The only real estate that made sense was the Livingston Bar and Grille, which had been purchased by Mike Art, and over which Edwards presided for a few years. But then it was sold to people who had no business owning a restaurant and under whose tenure it degenerated into a filthy, mouse-infested ptomaine emporium. Naturally, they put it up for sale, but at a price so absurd no one could buy it, as they would be hopelessly buried in debt from day one. In early 1995, I sat down with my friend and realtor Ernie Meador and tried to figure out the lowest offer the desperate owners would accept. All the serious buyers had come and gone, and no one had looked at it in two years. When we made our offer, they accepted it instantly like a trout inhaling a mayfly.

It took more than a few minutes for me to adjust to the fact I was now a restaurant owner. I had no culinary training. But what I did have was an abiding interest in fine cuisine aided and abetted by having eaten hundreds and hundreds of times in most of the best restaurants in America and quite a few in Europe as well. And I had watched and paid attention to how and why certain independently owned establishments flourished while others failed. A year before the restaurant opened, I hand-selected the whole waitstaff from among the best servers I knew from various places in the region. My good friend Peter Lewis, then owner of Campagne, the best restaurant in Seattle, offered to come and formally train them in American Bistro service, which he did.

But the kitchen remained a blank page. I placed ads in the various papers, asking for resums. The first one I got was from a girl named Carole Glaser in Minneapolis. It seemed her aunt who lived up on the Musselshell had seen the ad and forwarded it to her.
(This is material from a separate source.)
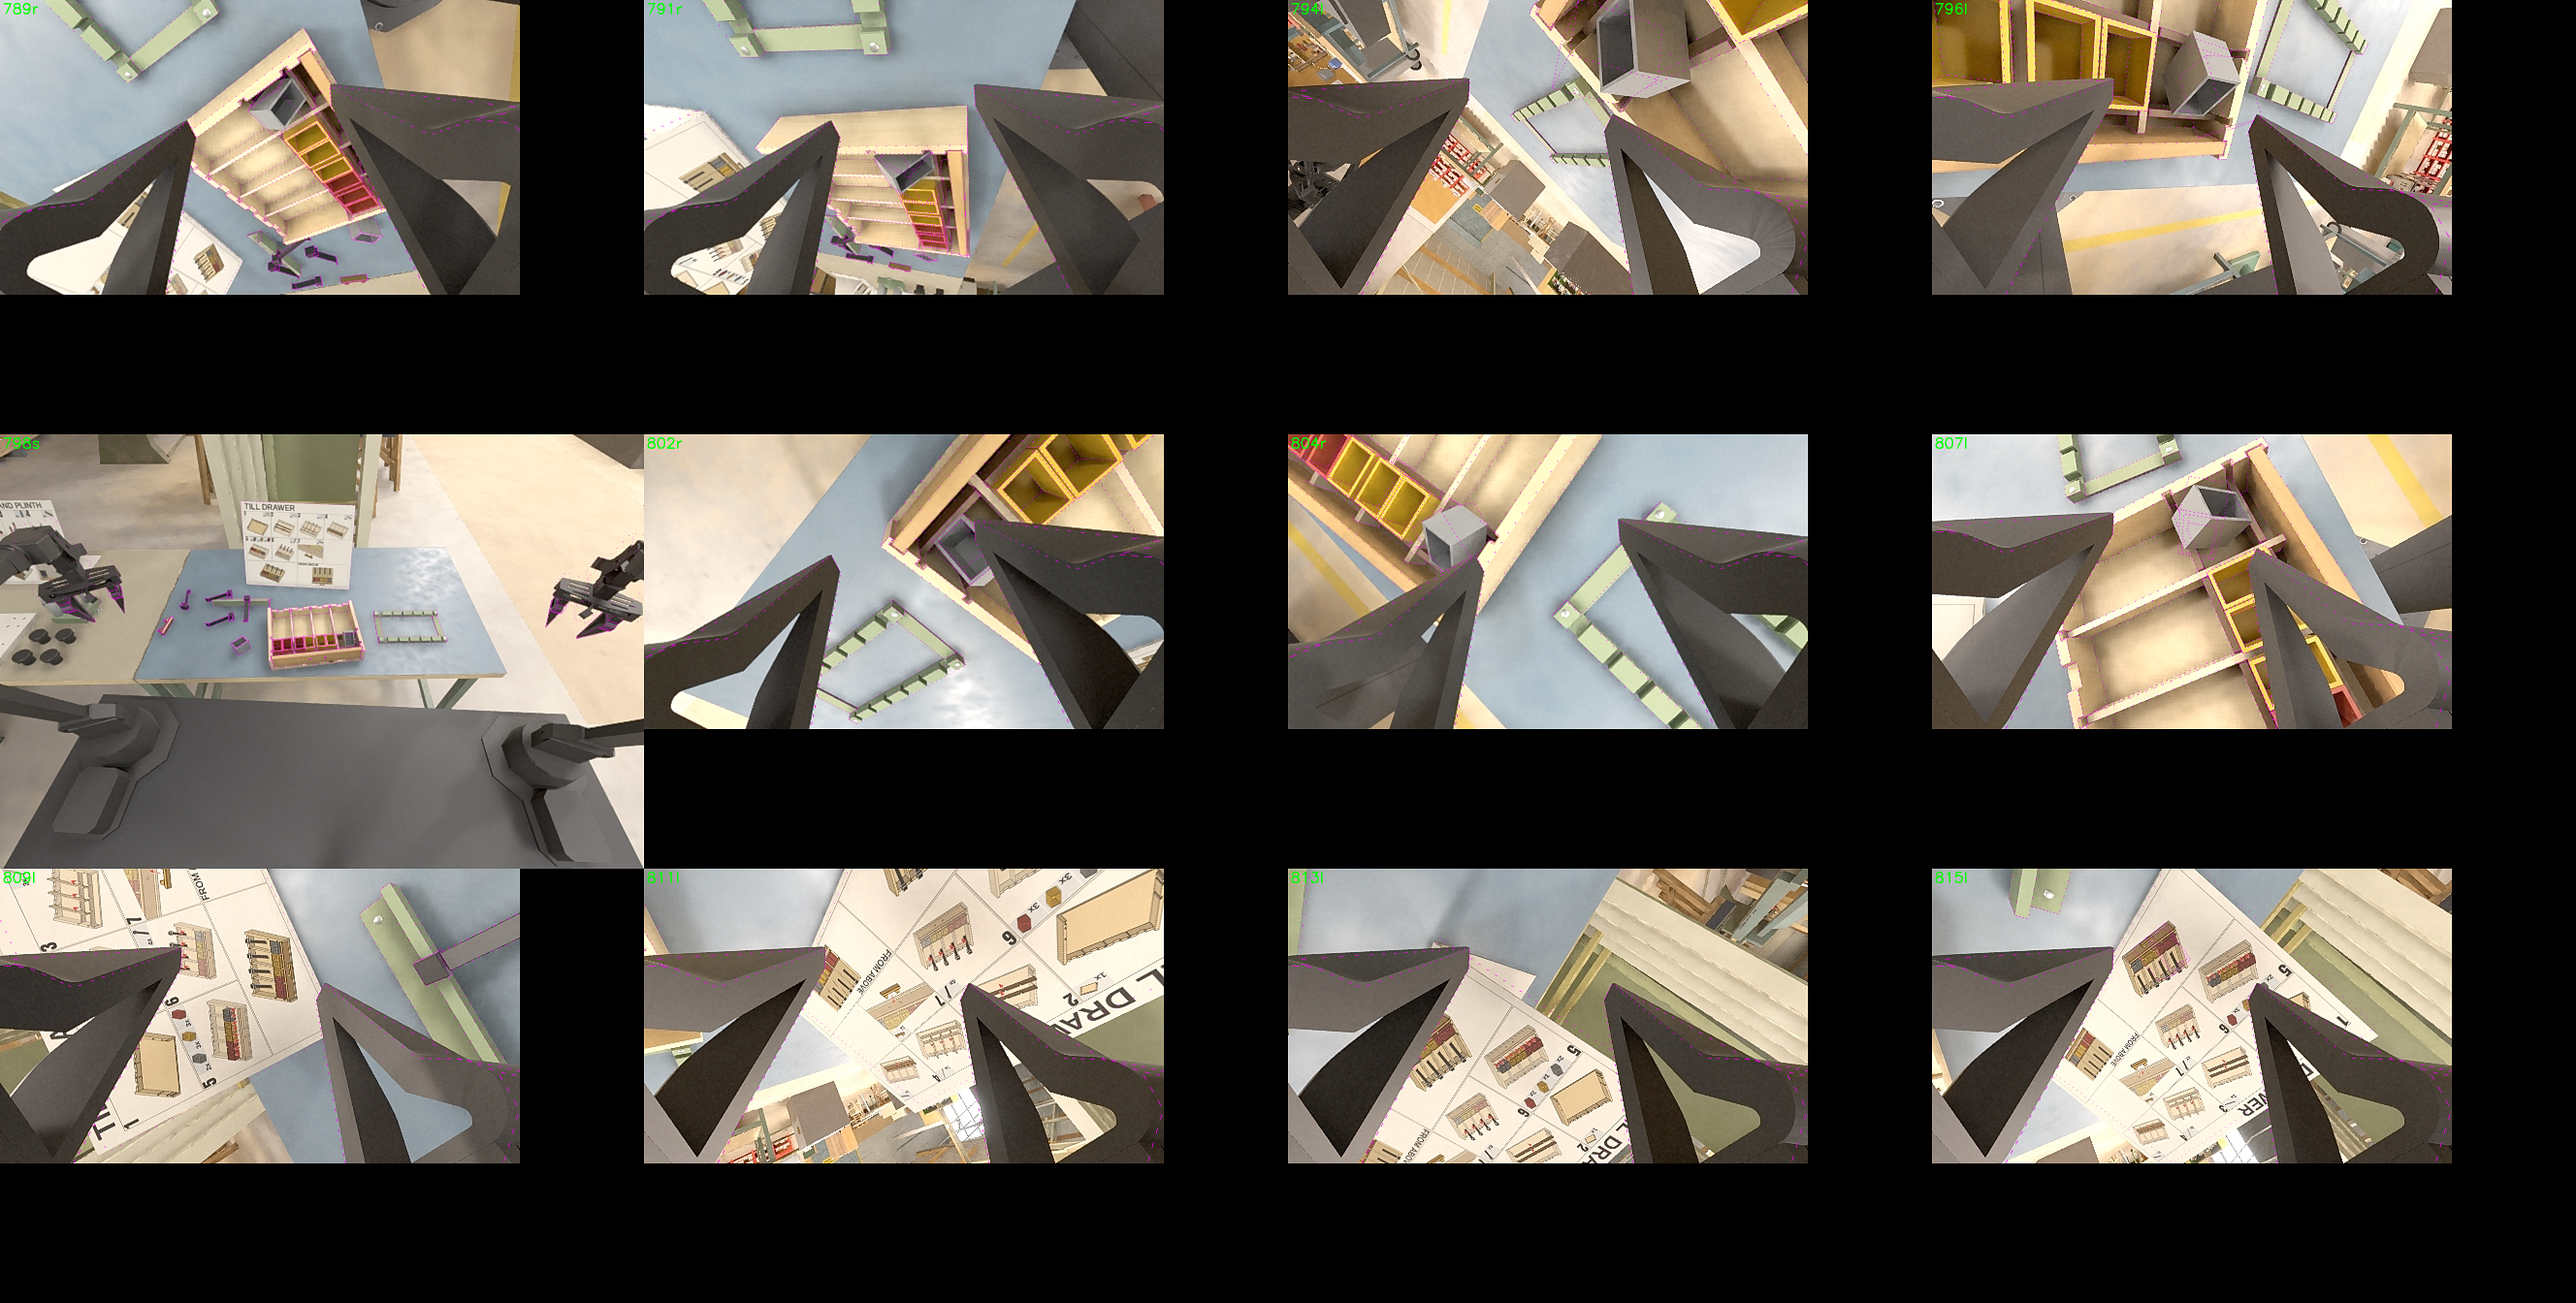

She worked for the DAmico Brothers, with whom I was familiar because of personal business meetings in the Twin Cities. I liked Caroles credentials.

She wanted to work and live in Montana after having visited Chico Hot Springs a few years earlier. So I popped three one hundred dollar bills into an envelope and asked her to head West. As she tells it today, her friends warned her something must be fishy. Who sends someone they dont even know three hundred dollars in cash? Youd better be careful. Years later, Carole could reply, Russell Chatham, thats who. Then, there she was.

As I recall, I hired her about five minutes into the interview. Clearly, she was beautiful, smart, vivacious and competent. Any unprofessional notions I may have otherwise had toward her were completely kept at bay by the fact that I was bulletproof in love with someone who had me on a short leash, which kept my eyes focused straight ahead. The early years of the Bar and Grille, with respect to the kitchen, tended to be somewhat unpredictable. I was earning a Ph.D. in what-can-go-wrong-in-the-restaurant-business, but Carole was unflappable.